The Starbucks at College and Fall Creek seems to draw an interesting crowd. My visits here have been limited thus far (two times to be exact) so I haven’t exactly made a study of the demographic but each time, I have been surprised. Today for instance, a forty-ish associate pastor looking man with a goatee has just rolled his absent-faced father through the door with various fanangling required to maneuver the unwieldy wheel chair over snow banks and door jambs to stand looking dazed at the seating area full of busy business types and students. He veers over to the overstuffed chairs in the corner where I am obnoxiously talking to my sister on my cell phone and positioned in the very center of the five chairs. He starts and stops a bit vaguely glancing at me by side-ways looks until I finally manage to focus away from Meg’s latest complaint on my mother’s insensitivity to this poor man’s predicament. I say quickly, “would you like to sit here?” He seems relieved that he didn’t have to initiate the request and moves towards the chairs as I jump from the chair and move to another corner. He gratefully gives his thanks and mentions that the corner makes it easier to hear for him—pointing at the aged man in the wheel chair.
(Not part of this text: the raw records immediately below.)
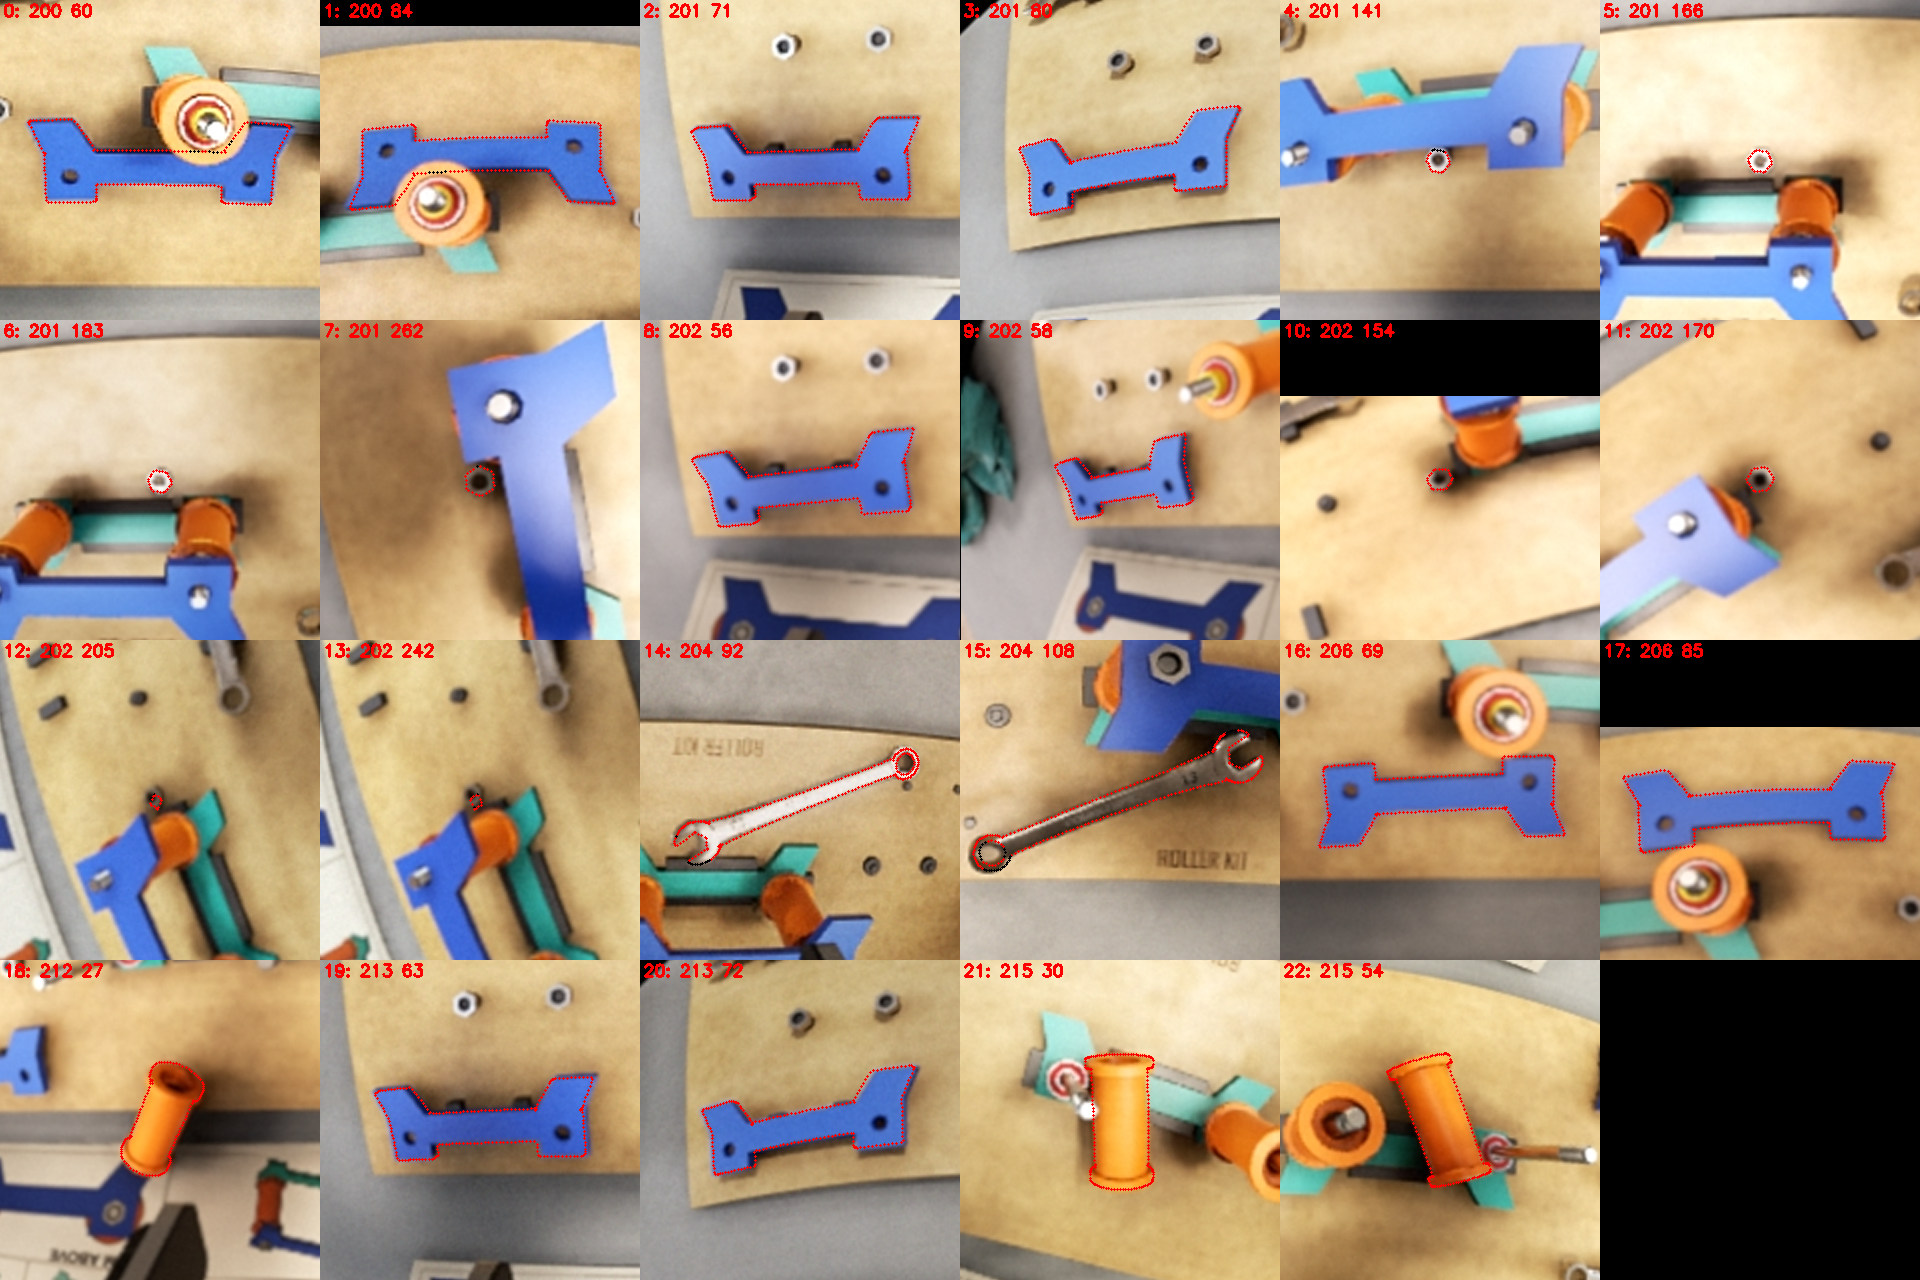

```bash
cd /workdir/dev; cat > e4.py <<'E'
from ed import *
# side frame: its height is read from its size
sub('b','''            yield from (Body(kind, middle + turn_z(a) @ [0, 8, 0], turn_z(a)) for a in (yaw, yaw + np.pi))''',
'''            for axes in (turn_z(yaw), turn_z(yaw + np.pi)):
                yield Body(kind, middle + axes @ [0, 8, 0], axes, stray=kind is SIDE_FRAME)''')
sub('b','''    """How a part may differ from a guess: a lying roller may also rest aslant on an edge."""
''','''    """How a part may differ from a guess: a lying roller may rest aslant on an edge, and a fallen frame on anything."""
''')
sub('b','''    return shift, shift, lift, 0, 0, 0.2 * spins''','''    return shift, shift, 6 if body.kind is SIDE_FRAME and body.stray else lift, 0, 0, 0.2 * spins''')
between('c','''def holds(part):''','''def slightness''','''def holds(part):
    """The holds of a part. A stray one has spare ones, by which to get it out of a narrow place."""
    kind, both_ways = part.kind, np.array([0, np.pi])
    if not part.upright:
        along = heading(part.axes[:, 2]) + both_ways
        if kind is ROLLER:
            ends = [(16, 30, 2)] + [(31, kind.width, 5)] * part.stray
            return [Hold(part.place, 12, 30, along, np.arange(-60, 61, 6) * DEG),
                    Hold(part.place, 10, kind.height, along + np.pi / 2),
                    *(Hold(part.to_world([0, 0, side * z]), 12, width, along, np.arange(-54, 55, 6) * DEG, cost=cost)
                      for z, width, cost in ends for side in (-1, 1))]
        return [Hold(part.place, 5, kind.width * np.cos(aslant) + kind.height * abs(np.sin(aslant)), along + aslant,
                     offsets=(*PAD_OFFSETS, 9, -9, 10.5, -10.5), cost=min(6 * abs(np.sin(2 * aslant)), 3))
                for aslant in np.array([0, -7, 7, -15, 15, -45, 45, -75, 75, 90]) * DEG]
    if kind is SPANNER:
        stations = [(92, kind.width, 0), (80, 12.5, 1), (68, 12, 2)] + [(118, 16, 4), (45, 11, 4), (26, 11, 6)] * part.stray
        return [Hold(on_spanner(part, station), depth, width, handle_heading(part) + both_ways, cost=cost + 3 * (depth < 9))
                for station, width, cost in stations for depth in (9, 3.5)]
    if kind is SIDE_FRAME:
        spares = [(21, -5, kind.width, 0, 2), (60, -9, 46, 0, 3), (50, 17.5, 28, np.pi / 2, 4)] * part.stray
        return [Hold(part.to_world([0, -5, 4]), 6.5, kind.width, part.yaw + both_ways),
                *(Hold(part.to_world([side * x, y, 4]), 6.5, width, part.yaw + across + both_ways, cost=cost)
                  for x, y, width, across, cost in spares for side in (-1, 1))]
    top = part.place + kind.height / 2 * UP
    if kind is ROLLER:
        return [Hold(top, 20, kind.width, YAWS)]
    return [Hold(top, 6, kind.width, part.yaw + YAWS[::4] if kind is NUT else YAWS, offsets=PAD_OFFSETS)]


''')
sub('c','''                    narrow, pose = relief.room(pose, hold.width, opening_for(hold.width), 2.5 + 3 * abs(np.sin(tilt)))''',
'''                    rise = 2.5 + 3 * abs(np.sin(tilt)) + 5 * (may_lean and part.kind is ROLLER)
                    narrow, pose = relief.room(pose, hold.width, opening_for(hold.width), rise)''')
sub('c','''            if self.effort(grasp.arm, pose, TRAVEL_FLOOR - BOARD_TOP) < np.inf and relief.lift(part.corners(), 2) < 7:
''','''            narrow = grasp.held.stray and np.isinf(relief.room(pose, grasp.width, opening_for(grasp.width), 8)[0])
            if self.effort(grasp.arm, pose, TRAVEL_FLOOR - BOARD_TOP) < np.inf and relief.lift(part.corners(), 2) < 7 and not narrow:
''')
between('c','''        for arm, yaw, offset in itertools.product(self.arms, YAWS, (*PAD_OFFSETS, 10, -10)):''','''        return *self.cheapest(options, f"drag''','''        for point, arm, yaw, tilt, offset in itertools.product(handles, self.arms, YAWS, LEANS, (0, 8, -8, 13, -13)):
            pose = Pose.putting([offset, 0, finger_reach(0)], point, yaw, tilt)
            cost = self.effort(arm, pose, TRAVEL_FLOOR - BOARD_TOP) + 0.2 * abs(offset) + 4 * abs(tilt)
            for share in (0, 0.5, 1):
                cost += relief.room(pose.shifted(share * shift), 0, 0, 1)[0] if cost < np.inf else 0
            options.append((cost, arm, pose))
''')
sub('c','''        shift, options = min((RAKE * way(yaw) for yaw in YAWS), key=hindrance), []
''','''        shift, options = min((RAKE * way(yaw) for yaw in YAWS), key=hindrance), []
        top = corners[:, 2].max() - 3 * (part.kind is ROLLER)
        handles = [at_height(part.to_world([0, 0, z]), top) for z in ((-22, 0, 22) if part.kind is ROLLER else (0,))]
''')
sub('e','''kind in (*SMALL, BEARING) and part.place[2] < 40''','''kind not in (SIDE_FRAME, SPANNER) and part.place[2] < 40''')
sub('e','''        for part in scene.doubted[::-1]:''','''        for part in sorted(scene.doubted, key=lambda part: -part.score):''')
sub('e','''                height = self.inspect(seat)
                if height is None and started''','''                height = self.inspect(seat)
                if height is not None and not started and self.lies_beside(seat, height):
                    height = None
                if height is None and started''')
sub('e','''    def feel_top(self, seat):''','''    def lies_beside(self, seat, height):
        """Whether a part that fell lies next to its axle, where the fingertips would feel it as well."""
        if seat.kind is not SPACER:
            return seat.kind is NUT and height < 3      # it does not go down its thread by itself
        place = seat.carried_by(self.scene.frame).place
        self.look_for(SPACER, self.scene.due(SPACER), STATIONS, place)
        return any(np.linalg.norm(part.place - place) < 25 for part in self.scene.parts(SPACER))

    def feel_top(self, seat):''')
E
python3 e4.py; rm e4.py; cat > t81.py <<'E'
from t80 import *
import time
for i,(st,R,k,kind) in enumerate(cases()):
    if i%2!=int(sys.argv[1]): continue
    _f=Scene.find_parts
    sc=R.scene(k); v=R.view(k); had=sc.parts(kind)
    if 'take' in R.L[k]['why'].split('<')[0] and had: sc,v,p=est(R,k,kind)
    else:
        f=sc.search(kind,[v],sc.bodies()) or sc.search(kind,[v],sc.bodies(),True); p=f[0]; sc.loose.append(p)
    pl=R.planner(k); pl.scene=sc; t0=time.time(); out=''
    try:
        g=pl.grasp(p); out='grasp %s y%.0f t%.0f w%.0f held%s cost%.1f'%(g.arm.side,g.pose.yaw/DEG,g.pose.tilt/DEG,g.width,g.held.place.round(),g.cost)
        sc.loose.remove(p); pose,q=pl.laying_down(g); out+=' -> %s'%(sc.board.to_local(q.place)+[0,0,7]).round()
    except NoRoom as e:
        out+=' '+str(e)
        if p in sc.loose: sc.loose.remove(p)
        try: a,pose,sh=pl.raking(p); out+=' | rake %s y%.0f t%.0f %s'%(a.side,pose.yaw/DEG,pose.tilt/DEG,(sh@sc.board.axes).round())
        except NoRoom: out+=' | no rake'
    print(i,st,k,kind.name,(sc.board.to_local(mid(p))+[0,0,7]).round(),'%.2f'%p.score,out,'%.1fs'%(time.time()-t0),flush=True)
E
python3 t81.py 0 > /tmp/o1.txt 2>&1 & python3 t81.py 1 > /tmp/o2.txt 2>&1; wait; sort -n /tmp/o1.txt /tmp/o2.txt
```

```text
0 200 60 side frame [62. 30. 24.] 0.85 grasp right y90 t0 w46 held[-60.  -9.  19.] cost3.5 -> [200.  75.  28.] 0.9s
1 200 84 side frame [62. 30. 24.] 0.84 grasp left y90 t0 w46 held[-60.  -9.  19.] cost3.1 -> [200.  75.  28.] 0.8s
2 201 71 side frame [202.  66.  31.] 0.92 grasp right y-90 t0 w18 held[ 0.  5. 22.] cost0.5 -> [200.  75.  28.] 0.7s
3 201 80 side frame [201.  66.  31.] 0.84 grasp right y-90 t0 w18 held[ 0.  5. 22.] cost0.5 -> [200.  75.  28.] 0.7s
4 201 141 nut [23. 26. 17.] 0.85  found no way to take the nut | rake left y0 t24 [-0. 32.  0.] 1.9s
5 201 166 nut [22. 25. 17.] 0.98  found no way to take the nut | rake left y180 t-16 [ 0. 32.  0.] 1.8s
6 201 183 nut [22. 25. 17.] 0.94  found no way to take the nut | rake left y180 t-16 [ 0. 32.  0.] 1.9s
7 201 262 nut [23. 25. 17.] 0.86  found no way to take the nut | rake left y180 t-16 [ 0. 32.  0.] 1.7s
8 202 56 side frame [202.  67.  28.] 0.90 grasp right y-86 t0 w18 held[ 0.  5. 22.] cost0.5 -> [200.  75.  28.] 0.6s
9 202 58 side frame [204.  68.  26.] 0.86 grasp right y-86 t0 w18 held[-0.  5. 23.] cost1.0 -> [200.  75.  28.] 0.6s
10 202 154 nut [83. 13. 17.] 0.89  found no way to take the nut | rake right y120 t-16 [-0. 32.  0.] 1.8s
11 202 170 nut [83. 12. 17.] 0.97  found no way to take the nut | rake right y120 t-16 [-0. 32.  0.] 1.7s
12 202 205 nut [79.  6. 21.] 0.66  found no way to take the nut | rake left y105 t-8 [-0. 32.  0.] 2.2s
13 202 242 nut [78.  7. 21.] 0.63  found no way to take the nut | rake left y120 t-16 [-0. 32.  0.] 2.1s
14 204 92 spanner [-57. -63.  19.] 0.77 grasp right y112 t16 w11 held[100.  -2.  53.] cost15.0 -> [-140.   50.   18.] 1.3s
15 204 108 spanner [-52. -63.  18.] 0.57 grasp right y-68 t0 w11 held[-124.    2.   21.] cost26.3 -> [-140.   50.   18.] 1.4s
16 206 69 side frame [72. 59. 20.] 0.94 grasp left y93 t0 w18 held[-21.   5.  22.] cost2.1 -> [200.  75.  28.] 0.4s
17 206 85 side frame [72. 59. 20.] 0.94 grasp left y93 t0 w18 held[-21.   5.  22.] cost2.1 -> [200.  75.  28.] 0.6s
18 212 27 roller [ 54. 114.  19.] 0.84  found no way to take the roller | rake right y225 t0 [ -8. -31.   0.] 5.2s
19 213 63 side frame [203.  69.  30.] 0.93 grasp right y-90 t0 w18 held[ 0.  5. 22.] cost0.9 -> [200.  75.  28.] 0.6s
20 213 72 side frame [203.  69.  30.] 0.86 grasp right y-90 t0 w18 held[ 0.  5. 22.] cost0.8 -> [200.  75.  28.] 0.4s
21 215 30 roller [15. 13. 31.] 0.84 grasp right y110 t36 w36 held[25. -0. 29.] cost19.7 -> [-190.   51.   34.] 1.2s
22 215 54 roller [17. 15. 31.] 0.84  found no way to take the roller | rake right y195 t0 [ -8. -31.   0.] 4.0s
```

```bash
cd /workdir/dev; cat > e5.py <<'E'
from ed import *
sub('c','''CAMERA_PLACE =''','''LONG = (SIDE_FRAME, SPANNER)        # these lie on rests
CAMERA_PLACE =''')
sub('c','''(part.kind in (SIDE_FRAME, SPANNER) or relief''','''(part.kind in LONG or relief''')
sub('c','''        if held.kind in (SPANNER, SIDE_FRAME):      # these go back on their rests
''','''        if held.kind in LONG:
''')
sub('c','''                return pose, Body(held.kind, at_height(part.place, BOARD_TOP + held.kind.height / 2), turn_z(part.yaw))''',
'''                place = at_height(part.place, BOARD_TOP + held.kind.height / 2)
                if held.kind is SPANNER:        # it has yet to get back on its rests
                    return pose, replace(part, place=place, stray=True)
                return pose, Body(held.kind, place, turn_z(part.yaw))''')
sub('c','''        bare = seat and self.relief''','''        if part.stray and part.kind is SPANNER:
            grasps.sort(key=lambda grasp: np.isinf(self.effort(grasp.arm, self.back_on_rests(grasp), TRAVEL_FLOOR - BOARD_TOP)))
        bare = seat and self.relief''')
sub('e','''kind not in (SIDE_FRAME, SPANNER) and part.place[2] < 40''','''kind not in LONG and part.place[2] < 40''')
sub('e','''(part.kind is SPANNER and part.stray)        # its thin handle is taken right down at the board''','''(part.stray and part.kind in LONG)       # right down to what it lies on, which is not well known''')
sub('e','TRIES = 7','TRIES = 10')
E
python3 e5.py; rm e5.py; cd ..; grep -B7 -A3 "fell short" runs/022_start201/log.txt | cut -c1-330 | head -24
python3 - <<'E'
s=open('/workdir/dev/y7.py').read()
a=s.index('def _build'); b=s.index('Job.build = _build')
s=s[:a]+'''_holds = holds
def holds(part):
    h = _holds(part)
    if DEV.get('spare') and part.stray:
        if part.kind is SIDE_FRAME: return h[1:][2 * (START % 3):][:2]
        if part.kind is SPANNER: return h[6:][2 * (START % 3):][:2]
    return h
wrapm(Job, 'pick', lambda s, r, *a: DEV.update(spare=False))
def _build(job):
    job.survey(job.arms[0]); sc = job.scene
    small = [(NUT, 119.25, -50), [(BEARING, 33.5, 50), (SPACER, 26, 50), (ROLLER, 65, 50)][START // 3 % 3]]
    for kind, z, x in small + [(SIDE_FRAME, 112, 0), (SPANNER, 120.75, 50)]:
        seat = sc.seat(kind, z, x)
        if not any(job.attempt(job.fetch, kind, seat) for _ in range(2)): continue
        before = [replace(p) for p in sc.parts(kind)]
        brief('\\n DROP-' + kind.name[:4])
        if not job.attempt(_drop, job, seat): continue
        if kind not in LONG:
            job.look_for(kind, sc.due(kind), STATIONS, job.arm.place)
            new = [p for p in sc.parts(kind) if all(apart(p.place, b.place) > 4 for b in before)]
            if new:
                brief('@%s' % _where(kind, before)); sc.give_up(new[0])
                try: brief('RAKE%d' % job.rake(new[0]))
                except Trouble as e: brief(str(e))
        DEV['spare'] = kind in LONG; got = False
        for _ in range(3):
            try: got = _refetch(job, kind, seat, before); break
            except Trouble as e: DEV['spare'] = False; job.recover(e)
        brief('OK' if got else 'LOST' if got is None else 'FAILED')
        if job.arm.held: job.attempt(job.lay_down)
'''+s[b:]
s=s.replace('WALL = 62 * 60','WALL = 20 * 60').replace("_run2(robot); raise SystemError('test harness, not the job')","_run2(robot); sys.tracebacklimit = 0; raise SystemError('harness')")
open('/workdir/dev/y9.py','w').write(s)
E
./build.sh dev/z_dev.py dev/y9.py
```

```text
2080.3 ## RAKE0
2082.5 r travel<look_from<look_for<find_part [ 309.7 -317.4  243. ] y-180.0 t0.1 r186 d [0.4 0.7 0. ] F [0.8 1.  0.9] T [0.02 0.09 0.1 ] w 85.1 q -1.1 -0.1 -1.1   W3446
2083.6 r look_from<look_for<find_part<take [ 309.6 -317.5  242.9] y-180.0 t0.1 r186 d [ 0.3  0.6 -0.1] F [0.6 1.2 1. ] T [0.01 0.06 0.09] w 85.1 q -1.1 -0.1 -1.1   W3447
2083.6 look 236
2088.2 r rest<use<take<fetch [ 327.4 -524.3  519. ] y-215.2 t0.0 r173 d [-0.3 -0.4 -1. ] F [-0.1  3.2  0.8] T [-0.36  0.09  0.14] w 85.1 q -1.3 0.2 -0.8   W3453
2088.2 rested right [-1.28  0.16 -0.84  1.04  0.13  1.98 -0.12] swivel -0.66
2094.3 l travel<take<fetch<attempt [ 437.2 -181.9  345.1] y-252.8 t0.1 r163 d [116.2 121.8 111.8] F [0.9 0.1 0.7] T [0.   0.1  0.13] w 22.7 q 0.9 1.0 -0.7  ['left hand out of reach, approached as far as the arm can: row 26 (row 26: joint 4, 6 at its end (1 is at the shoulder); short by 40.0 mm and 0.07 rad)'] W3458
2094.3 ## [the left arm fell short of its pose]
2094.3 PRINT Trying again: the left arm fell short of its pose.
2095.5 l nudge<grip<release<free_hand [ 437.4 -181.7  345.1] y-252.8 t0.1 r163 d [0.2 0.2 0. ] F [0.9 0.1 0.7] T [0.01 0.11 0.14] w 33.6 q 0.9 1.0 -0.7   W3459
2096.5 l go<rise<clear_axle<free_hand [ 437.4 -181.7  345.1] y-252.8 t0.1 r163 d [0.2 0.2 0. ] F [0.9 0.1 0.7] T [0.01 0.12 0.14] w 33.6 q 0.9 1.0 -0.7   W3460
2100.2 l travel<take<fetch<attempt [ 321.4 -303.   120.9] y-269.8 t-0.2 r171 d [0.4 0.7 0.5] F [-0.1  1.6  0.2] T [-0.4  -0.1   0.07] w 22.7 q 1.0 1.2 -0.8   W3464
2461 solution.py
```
Finding an audibly pleasing spot in the coffee shop seems to be one of many challenges on this outing. He pushes the wheel chair up to the arm chair and through such awkward heftings and slidings that I consider offering my help, lifts the older man from one chair to the other. Once positioned, the young man leaves his oblivious companion to fetch drinks. He returns and they say very little. The young man even unfolds a newspaper as he settles into his chair and they sip iced drinks through straws. About ten minutes later, after a mumbled comment by the older man, they reverse the lifting and settling back into the wheel chair and roll back through the seating area to the door and the snow packed parking lot. Relationally, the visit seems unfruitful to my observing eye. But perhaps if the young man is the older man’s son and if the older man’s mind is as absent as his expression, time spent is the most productivity they can expect. This excursion from the nursing home or wherever the older man lives is a consolation for the young man, an activity to enact an earlier relationship, the silence after the last note has sounded before the music ends.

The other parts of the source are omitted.